There’s an interesting problem here, which is similar to the problem of censorship resistance that petertodd was talking about in the previous talk. Well, what if the authority publishes or commits to a merkle root of binaries but doesn’t actually publish the data behind those leaves? What if they don’t publish the binaries themselves? You would see a hash on the bitcoin blockchain, but you wouldn’t know what that hash corresponds to.
This could be detected as misbehavior because if you ask around and nobody has a copy of those binaries, and they weren’t being distributed on their websites or in the app store, then socially it would become clear that something fishy is going on. This is all quite social. There’s no systematic way or technical way of saying there’s a malicious binary in there. This is a social method of auditing authority.
What if you actually want, however, to force the authority or to have some assurance that the authority is publishing merkle roots for binaries and is actually publishing those binaries? If you are downloading an update from the appstore that is a targeted backdoor for you, then it would be nice to have some assurance that the binary of that update is known to everyone so that if it turns out to be malicious then you could inspect that binary and see what was malicious about it. There’s no easy solution to that, unless you do something stupid, like publish the binaries themselves to the bitcoin blockchain. In the context of the linux repositories, there’s a natural solution here because with Linux repositories like the debian repository… there are many mirrors around. If you assume that those mirrors are a form of sybil resistance, and they don’t have a sybil in them, then you can do some special scheme where the auditor could ask a bunch of these mirrors to ask if they have the data for this, and if they say yes, then they would accept the inclusion proofs for the updates, and if they say no, then they would reject the updates. For an auditor to verify the inclusion proof, it would have to get archive state, of the archival node which is basically responsible for downloading all data from the authority, and making sure that it actually exists. The auditor can simply– can tell the latest blockhash, for the authority that has committed to those specific binaries.

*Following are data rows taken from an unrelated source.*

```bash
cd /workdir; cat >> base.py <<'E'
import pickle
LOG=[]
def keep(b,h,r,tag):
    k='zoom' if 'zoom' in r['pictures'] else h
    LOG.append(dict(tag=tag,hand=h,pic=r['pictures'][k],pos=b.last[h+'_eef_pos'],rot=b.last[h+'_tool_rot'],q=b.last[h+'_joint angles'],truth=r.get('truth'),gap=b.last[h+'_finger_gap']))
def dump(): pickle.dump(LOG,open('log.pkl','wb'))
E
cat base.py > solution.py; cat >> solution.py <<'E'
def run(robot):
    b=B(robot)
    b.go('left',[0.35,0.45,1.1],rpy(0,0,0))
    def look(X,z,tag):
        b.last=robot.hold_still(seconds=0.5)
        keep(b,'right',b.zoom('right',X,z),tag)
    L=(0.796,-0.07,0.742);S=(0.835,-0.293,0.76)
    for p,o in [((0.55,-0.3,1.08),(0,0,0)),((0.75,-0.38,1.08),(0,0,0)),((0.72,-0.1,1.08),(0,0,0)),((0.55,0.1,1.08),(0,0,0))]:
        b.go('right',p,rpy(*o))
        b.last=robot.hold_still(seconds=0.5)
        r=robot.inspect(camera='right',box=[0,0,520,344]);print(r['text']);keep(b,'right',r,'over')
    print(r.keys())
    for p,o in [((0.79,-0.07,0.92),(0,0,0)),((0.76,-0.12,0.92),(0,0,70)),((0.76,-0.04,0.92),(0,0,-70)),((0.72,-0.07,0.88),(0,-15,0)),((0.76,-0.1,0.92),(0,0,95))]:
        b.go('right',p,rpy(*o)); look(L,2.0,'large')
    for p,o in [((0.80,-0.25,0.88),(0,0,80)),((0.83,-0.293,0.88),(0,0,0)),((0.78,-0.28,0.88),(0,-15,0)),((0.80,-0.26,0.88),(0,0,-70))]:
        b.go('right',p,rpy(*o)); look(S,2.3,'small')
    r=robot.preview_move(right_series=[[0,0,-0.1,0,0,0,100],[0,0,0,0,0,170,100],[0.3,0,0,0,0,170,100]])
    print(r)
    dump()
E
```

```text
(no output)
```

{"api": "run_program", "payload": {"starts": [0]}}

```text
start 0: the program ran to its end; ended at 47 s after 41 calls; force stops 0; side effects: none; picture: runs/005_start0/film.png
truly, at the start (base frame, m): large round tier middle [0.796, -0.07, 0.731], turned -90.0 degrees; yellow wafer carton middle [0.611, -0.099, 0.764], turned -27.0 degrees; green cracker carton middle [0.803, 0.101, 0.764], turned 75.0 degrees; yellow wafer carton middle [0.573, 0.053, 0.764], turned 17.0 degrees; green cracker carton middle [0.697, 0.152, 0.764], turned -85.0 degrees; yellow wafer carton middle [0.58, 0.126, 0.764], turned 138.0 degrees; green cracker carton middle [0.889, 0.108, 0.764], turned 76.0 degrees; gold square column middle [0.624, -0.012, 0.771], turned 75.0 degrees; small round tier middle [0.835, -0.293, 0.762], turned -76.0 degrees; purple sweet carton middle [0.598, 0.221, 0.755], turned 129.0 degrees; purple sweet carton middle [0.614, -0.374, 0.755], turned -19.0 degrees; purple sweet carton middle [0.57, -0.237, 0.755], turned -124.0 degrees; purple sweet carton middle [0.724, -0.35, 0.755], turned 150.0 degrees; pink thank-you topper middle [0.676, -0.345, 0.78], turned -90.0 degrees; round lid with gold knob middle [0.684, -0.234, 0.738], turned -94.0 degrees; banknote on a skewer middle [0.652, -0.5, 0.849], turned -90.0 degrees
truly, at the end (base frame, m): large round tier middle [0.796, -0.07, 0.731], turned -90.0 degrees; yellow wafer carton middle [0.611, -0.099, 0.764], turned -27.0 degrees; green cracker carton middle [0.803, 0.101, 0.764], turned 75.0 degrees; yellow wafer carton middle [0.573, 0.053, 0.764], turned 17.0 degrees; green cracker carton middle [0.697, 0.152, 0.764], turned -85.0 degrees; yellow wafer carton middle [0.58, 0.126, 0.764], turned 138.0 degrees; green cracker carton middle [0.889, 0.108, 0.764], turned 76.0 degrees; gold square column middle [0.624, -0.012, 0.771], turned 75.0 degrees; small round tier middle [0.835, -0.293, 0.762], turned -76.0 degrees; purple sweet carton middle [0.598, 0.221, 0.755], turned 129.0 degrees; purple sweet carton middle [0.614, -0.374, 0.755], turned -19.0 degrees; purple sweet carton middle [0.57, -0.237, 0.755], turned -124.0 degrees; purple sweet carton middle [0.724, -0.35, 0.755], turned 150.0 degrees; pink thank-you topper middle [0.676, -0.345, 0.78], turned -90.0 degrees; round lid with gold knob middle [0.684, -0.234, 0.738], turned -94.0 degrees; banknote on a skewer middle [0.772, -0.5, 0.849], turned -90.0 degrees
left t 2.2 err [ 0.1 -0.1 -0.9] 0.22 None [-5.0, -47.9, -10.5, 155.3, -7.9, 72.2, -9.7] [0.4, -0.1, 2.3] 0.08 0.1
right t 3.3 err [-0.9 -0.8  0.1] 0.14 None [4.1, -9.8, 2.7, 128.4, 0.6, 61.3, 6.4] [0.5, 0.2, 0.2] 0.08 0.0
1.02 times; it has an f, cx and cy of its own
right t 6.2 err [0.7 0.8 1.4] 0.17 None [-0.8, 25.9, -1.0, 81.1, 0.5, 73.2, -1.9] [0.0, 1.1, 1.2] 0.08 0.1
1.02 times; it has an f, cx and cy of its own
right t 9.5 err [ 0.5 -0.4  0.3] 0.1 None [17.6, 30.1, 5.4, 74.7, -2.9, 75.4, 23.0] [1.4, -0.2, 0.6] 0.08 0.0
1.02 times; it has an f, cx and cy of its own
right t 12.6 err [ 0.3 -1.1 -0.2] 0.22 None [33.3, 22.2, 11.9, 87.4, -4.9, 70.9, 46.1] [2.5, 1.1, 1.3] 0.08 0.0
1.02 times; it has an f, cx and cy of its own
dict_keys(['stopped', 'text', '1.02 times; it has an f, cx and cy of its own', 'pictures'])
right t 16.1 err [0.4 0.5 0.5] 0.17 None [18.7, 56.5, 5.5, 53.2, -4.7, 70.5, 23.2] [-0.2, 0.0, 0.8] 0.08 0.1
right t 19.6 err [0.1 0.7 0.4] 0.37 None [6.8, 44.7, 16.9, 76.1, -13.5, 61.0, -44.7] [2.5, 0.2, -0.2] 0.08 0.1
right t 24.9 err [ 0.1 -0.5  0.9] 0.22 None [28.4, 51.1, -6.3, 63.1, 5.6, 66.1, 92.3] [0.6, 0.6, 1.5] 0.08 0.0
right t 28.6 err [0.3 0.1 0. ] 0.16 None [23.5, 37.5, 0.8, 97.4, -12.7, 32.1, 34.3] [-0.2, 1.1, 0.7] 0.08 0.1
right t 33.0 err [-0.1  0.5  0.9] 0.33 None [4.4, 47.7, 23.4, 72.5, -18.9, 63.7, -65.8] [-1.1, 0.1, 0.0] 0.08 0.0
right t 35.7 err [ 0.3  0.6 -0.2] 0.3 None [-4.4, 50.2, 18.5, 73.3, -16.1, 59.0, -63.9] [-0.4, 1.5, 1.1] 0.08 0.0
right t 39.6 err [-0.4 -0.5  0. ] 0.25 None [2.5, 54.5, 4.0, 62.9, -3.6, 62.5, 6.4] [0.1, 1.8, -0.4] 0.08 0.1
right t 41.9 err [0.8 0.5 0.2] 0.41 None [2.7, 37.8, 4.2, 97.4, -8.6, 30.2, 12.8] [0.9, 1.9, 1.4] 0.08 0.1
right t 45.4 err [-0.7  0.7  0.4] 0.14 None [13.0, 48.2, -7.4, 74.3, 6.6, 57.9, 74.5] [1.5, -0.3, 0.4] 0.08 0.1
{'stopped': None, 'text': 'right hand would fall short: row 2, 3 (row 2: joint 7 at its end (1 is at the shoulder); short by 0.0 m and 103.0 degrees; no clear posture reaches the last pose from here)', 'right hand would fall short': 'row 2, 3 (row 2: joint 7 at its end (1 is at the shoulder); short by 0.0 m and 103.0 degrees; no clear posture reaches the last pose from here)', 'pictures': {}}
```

What would it cost to attoack a system like this? For an eclipse attack, it should be $2b using Antminer S9’s for a 51% attack. For an eclipse attack, and auditors only require 6 confirmations, then the hardware cost is only $8.3m and $100k in electricity costs. And it requires per device block headers.
To implement this with the debian package repositories, there were about ~1.7 terabytes of package data, with 1040 package updates daily. So you need about 4 bicoin transactions per day, which seems reasonable. There is about ~1.3 kilobytes of bandwidth and storage overhead per package, for storing and sending inclusion proofs. Users would need to run SPV clients, download ~39 megabytes of block header data, but only store the hashes, which is ~15.9 megabytes of data. So this would be 11.5 kilobytes/day to download, and 5.6 kilobytes/day to store. This seems pretty reasonable to me.
https://github.com/musalbas/contour
Q: What about custom builds for everyone? You would need formal proof of software behavior, tied to the particular build.